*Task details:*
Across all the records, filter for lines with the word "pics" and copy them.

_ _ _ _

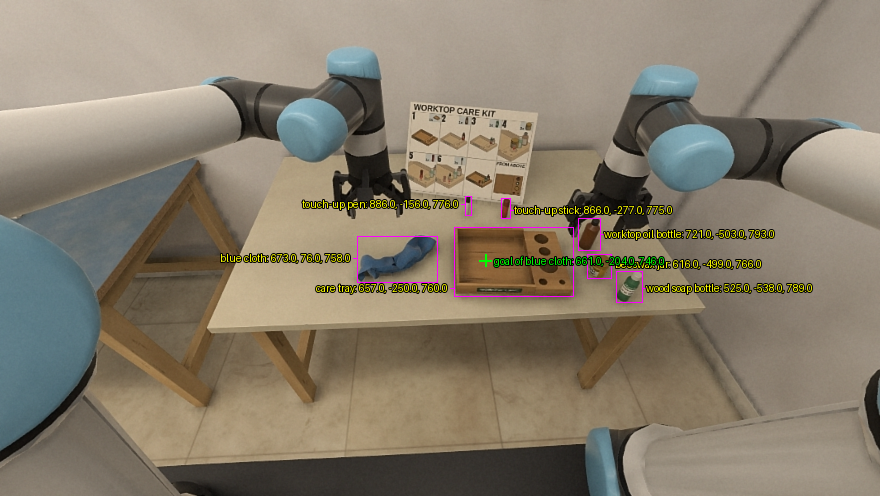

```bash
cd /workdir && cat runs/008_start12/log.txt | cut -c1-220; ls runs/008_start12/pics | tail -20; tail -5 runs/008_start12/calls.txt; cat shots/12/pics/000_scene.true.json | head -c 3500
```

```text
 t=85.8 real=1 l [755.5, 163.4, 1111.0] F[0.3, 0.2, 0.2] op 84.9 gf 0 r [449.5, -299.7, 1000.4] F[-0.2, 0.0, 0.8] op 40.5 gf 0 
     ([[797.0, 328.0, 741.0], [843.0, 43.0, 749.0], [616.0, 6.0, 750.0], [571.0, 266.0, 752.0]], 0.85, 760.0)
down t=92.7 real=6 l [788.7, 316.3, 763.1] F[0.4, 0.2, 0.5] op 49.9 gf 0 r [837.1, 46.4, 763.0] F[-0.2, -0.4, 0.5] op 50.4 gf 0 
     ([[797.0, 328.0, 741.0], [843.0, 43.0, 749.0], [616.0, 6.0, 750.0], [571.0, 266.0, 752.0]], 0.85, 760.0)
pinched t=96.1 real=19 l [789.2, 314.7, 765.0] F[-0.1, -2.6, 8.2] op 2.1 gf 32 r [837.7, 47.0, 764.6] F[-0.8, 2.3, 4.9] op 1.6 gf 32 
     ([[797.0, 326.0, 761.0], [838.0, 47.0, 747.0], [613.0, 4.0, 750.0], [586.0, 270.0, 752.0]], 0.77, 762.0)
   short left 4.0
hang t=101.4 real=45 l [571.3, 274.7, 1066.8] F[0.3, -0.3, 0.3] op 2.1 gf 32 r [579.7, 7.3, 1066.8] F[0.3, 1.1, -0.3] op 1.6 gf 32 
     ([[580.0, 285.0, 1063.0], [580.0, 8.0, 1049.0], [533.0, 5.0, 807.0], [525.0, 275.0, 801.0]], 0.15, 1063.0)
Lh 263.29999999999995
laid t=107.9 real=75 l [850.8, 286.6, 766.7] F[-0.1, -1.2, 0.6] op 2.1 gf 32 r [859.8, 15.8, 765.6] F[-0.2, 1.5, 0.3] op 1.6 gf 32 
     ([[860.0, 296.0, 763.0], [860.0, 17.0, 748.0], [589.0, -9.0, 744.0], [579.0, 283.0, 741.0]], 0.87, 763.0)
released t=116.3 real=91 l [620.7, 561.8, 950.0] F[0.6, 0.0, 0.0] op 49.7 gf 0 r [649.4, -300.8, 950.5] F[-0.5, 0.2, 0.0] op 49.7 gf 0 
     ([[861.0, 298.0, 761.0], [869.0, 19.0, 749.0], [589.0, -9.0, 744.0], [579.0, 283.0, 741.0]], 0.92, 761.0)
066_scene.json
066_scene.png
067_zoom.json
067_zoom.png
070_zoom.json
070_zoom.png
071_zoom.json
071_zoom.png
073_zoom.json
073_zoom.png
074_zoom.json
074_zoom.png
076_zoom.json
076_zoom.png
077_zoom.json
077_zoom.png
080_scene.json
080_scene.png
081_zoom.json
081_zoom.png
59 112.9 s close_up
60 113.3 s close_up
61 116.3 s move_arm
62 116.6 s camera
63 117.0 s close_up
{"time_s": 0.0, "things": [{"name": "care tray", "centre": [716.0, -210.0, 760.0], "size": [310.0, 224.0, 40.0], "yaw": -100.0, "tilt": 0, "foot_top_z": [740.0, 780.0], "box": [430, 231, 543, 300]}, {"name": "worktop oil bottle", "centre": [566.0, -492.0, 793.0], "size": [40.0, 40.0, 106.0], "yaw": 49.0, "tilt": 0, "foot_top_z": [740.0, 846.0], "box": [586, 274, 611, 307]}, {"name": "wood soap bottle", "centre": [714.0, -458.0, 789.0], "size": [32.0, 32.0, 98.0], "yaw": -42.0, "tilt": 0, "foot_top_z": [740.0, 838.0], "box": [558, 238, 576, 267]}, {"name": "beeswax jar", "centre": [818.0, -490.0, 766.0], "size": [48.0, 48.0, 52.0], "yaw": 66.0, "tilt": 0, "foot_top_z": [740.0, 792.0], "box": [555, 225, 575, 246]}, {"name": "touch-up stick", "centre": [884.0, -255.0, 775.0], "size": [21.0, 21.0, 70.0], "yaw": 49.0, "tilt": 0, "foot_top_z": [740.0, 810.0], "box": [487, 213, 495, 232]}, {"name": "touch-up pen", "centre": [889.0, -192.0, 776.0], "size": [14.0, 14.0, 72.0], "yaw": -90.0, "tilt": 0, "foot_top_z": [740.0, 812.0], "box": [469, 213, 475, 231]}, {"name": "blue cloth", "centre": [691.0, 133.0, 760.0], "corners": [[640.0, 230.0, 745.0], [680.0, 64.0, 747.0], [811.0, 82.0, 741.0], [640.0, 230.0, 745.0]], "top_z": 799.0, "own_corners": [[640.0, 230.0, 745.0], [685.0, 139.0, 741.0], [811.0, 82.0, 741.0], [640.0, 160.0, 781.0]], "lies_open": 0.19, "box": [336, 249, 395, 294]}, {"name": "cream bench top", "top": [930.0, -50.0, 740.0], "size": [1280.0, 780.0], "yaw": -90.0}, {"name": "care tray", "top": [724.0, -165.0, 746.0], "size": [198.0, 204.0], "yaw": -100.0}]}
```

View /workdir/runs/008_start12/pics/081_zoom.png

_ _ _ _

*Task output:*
cd /workdir && cat runs/008_start12/log.txt | cut -c1-220; ls runs/008_start12/pics | tail -20; tail -5 runs/008_start12/calls.txt; cat shots/12/pics/000_scene.true.json | head -c 3500
View /workdir/runs/008_start12/pics/081_zoom.png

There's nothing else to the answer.